At the pace he's keeping, he will be at the house in minutes, but he's not ready to face anyone right now, let alone his aunt. He takes a left turn, into the very park where Miss Elizabeth Bennet invited him to walk with her, as cunningly as any city-bred lady.

Except that is not like her at all.

A tiny part of his enraged mind reminds him that she is not cunning, quite the opposite, she is frank and outspoken, the main reason he couldn't forget her, however much he tried. He remembers his devastating realisation almost five months ago now, that the woman who finally made him feel the exultation of love and the fever of passion was not a highly schooled, beautiful and accomplished noble lady from his own sophisticated class, but a country girl of very minor nobility, nearly ten years his junior, not even really beautiful but merely very pretty, and without formal education, just naturally gifted with supreme intelligence and an irresistible authentic charm. Within a few meetings, this audacious slip of a girl made his entire female acquaintance seem pretentious and overbearing. Yet a connection to her and her family would make his friends, family and acquaintance look at him and talk of him with pity and veiled scorn.

And what would he brave the ridicule of his friends and family for? Of course he wants an heir, children in general, and someone to finally share his baser needs with. But that was not what made the thought of Miss Elizabeth Bennet slowly take over his waking hours, to finally start invading his dreams.

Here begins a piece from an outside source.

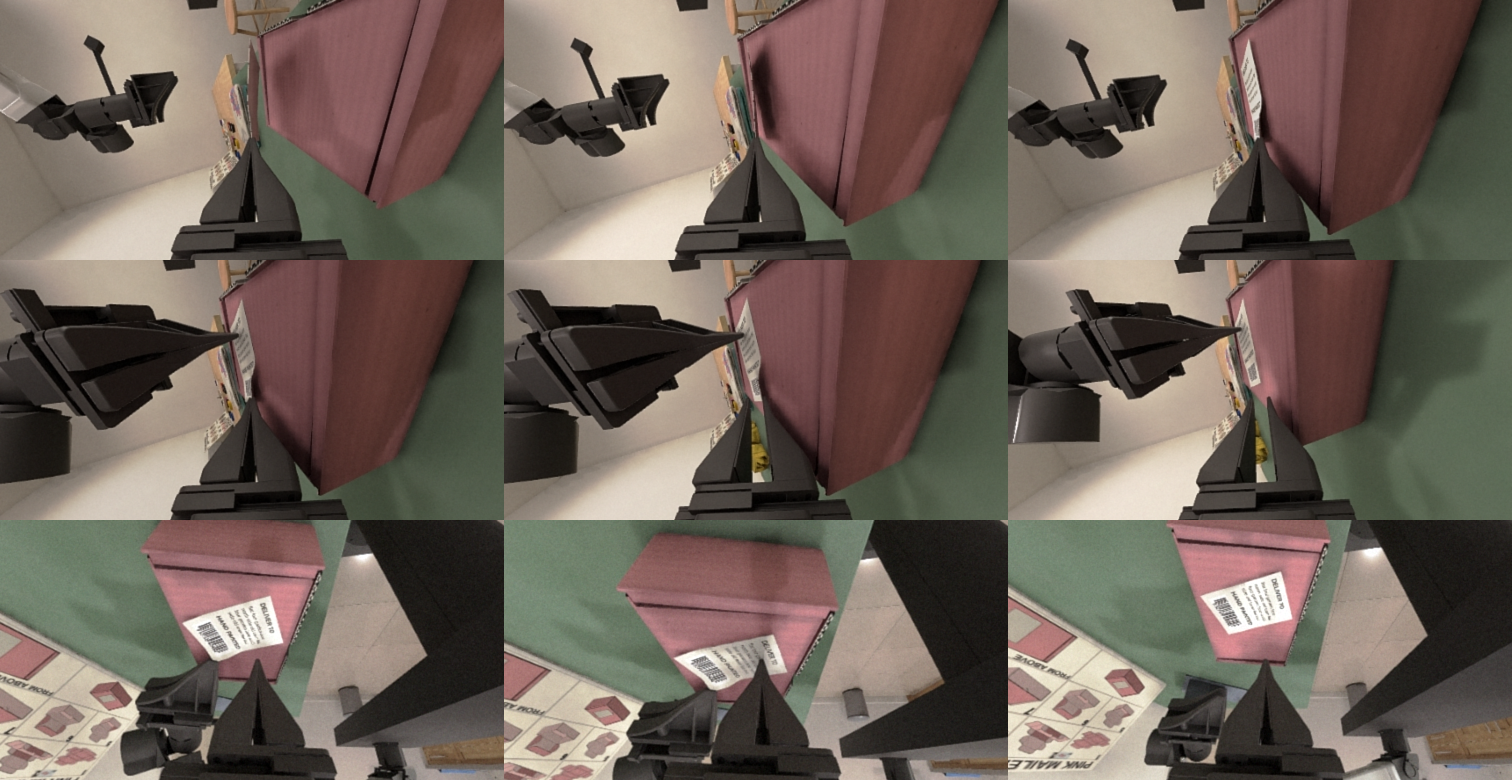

It was her mind. Her breathtaking intelligence, her sharp wit, her loving attachment to her sister. His deepest wish has ever been to have an equal partner in life, someone he can really talk to, someone who will understand everything he says, who can relate to his innermost thoughts and feelings, whom he can discuss his ideas and opinions with. And the only woman he has met, in ten years of adulthood, to ever stir his feelings like that turned out to be decidedly beneath him.

He knew from the first there would not be another like her, but still his sense of right objected to a permanent association with her. What about his obligations to his name, to his family, could he put them aside to indulge in the selfish pursuit of finally finding personal happiness? Could he lower himself to be with the woman of his dreams? It took him months to realise that the answer was a decided 'yes', and this very evening he worked up his courage to throw away family-honour and decency and embrace for the first time the woman who he was certain loved him already, had been encouraging him steadily whenever chance threw them together.

For despite his conviction of her superior mind, still he underestimated her, judged her as if she was one of those other women, out to get his approval, his attention. He seriously thought her encouraging towards him, aiming for his addresses.